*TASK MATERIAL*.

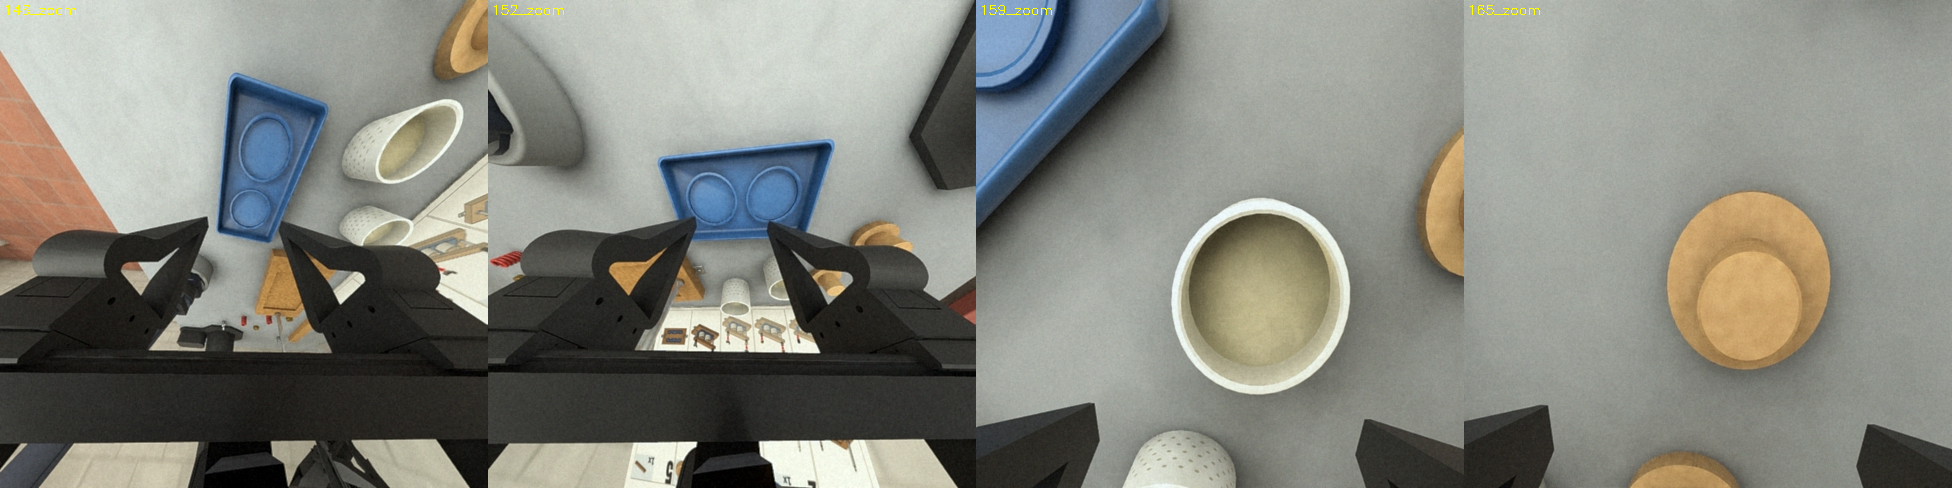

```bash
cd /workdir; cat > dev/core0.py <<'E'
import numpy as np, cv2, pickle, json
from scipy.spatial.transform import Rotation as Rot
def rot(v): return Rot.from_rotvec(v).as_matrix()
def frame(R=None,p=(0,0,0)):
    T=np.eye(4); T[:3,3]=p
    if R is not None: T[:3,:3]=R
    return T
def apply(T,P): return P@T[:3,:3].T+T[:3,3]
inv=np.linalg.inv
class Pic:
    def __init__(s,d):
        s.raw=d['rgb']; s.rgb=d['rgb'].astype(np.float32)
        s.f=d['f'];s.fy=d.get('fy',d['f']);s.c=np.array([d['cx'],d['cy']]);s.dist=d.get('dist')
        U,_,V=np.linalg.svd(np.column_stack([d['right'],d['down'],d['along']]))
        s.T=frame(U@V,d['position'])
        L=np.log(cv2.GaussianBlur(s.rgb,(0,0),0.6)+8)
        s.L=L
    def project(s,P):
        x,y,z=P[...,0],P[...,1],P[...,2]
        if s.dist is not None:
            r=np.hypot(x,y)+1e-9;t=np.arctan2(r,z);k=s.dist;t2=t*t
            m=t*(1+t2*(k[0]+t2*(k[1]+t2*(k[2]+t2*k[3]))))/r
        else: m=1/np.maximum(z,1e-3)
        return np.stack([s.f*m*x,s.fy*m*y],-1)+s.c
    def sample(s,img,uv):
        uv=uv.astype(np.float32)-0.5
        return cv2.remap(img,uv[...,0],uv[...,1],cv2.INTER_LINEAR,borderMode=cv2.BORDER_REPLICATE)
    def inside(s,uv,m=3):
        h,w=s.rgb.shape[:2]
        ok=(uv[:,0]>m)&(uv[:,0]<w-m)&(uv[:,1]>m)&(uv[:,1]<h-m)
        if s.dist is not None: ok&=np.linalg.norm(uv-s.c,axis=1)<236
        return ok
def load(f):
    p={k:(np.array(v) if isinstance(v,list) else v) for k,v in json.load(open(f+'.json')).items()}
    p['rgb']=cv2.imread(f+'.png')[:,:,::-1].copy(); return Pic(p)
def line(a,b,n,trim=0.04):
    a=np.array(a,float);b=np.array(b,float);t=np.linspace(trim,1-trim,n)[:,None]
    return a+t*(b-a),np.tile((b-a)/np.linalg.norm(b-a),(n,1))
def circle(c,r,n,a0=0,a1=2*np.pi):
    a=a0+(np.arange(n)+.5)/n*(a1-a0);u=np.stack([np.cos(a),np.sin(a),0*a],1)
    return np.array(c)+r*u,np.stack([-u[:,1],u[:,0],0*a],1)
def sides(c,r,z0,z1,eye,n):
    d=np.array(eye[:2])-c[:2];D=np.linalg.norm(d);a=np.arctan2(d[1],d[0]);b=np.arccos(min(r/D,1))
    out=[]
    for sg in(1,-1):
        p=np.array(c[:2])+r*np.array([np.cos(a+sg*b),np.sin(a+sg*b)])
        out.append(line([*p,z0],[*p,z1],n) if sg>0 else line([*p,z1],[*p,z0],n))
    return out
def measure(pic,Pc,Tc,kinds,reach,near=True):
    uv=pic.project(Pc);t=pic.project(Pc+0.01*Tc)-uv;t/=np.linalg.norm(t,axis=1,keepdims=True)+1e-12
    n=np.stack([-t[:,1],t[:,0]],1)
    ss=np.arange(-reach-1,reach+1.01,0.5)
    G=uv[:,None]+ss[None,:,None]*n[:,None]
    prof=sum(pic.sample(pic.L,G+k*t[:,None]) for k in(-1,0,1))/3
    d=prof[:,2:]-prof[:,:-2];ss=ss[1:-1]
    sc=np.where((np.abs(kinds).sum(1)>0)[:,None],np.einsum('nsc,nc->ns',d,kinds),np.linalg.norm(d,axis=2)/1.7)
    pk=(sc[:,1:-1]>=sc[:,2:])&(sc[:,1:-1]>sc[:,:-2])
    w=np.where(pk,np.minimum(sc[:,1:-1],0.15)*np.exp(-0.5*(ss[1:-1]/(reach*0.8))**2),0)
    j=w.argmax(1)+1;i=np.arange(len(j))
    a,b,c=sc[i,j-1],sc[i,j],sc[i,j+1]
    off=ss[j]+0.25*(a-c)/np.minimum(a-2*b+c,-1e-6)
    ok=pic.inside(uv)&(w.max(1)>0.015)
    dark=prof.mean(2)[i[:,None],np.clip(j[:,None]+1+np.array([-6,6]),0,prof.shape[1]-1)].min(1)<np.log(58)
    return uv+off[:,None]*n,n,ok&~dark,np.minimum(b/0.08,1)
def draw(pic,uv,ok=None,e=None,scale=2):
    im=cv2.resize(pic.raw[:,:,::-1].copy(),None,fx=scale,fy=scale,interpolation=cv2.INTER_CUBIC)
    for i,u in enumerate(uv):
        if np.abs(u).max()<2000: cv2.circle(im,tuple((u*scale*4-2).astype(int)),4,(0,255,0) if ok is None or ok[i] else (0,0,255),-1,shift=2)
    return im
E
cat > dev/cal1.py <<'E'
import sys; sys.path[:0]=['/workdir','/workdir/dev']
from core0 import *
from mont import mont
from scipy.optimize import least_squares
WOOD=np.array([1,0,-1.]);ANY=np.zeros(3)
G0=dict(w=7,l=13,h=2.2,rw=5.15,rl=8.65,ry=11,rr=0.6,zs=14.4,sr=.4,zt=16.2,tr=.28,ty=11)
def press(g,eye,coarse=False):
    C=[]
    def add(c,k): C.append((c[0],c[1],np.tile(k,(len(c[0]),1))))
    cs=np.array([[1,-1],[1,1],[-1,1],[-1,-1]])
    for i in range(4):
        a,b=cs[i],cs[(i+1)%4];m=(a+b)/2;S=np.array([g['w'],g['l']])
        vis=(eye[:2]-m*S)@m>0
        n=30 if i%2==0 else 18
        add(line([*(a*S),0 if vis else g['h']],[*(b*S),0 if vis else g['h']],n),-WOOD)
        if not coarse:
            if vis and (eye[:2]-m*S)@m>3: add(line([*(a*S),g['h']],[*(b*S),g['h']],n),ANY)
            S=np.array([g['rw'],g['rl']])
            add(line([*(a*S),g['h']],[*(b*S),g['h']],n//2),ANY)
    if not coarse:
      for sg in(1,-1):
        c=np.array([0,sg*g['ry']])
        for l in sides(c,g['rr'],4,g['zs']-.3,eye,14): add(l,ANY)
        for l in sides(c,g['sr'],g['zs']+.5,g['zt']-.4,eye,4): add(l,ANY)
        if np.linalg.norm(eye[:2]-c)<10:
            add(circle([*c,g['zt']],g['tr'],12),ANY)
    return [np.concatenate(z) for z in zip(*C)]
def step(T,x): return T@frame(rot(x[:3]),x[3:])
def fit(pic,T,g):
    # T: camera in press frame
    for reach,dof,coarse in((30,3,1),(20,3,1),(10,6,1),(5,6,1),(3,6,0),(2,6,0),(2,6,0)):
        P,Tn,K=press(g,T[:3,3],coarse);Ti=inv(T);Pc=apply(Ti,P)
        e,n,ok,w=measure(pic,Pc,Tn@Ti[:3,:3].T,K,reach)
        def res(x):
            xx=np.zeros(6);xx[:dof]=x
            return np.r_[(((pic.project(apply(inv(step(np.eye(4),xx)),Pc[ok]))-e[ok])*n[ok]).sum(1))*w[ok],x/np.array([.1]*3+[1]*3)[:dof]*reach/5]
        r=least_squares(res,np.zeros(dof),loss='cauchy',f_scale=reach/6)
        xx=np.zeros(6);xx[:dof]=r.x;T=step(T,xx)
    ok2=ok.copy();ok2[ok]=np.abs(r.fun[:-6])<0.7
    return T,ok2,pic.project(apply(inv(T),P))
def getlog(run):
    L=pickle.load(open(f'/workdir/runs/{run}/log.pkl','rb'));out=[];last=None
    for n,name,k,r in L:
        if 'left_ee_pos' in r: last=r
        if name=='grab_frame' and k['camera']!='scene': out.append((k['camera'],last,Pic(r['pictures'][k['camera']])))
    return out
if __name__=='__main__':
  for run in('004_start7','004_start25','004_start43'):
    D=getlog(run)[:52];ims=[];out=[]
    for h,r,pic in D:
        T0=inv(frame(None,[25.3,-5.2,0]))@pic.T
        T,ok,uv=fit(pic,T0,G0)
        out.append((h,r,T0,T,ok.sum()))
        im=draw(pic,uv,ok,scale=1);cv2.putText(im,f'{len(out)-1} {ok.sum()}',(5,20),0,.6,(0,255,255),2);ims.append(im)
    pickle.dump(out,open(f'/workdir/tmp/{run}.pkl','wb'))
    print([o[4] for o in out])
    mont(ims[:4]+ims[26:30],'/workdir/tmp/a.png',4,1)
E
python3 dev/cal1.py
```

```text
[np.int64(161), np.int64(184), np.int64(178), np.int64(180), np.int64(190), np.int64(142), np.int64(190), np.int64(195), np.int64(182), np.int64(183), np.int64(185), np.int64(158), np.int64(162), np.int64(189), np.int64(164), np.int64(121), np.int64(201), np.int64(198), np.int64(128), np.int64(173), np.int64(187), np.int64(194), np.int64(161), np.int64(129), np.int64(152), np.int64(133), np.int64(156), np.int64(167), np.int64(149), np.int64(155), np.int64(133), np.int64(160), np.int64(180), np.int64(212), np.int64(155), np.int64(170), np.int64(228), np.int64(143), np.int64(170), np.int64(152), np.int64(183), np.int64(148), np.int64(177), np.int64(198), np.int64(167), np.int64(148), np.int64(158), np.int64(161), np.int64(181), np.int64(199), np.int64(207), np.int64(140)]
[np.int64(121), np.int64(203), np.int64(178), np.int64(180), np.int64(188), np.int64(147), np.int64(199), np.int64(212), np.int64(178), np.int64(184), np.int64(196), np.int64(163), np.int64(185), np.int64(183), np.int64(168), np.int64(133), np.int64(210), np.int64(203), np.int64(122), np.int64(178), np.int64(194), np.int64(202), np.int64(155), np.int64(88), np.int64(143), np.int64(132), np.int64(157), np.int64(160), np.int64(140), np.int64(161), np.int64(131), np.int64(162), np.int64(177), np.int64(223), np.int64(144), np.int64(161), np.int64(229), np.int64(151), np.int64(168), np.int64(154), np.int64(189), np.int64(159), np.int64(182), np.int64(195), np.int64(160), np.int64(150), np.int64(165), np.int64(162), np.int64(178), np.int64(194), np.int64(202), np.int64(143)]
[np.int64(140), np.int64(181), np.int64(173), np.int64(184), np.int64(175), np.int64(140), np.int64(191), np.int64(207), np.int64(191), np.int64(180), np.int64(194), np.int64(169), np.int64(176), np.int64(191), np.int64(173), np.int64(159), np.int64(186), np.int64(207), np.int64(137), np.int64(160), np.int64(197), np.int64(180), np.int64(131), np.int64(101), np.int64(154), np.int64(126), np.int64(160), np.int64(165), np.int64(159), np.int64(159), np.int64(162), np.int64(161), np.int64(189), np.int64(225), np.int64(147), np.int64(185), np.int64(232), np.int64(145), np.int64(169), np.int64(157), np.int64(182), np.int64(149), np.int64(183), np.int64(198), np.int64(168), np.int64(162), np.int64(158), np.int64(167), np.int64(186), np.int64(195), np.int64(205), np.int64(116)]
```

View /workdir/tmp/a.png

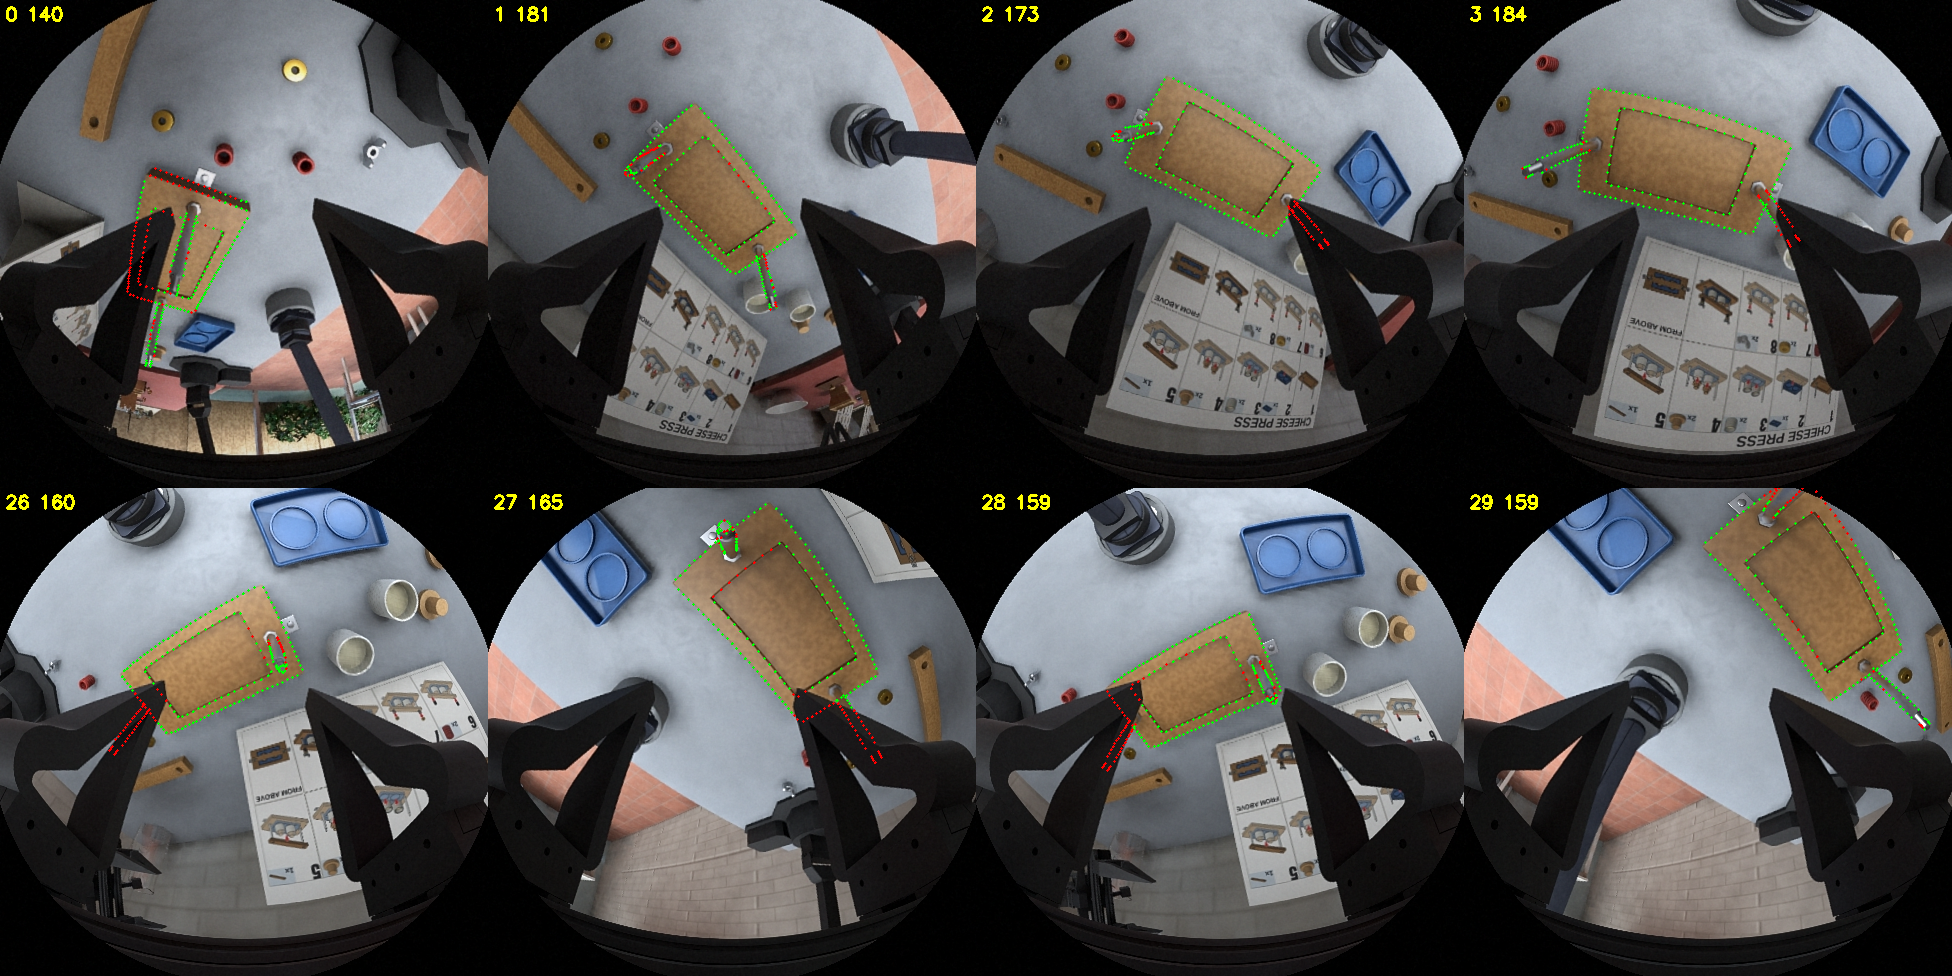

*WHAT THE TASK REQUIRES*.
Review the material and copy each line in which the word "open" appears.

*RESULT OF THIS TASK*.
    p={k:(np.array(v) if isinstance(v,list) else v) for k,v in json.load(open(f+'.json')).items()}
    L=pickle.load(open(f'/workdir/runs/{run}/log.pkl','rb'));out=[];last=None
    pickle.dump(out,open(f'/workdir/tmp/{run}.pkl','wb'))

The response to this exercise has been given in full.